You’d never want to reduce a Pink album strictly to the math, but the strength of her records tends to have a pretty strong correlation to two factors: the number of Max Martin/Shellback productions and the amount of F-bombs dropped. Now, put those two together, and it’s pure gold, but either one is a pretty good guarantor of quality. This isn’t to say that profanity for its own sake is any kind of sign, but in Pink’s case, it’s usually an indicator that she is letting her freak flag fly, among other F’s, and indulging in a stream of consciousness that feels like real talk, uncensored in its feisty disregard for the strictures of conventional, confessional lyricism, even as the aforementioned producer-scientist Swedes squeeze it all into the best and tightest forms of pop music.
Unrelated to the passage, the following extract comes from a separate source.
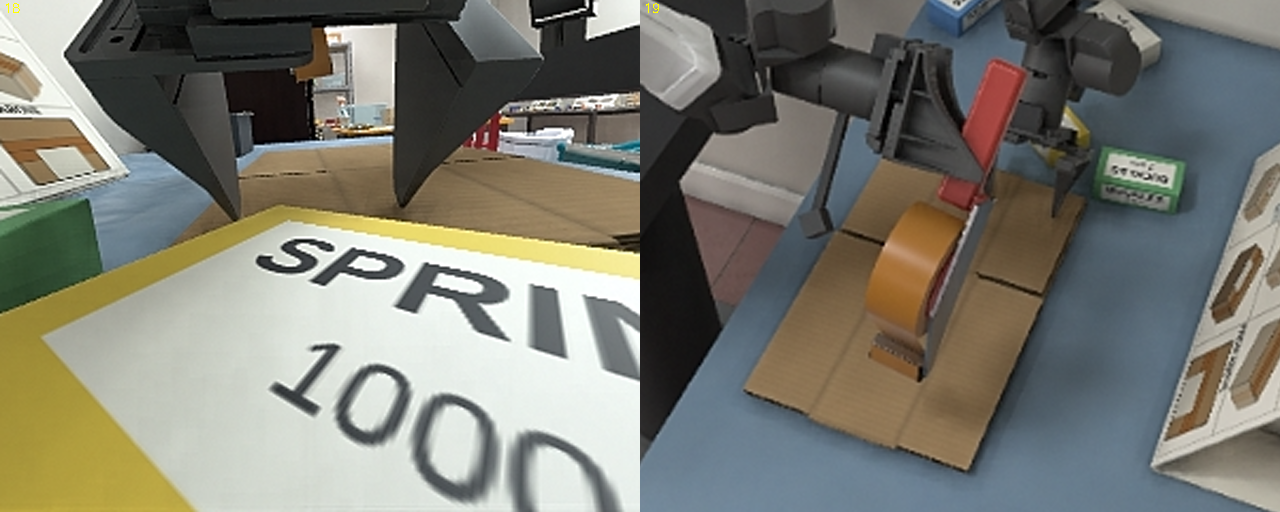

Looking at “Hurts 2B Human,” then, the numbers don’t appear all that promising. There are only three songs in which Pink literally gives a “f—,” and only one where everyone’s favorite music doctors, Martin and Shellback, make a house call for their longtime client. These facts in themselves shouldn’t be completely worrisome, but maybe they do provide signposts that help to explain why her eighth album turns out to be her least interesting to date — coming only a year and a half on the heels of “Beautiful Trauma,” which was one of her best. The good news that one of the most estimable pop divas of our age has followed up such terrific work so quickly is tempered by the gnawing feeling that she’s using this relatively fast successor to come up with some less eccentric material that might solidify her position on radio.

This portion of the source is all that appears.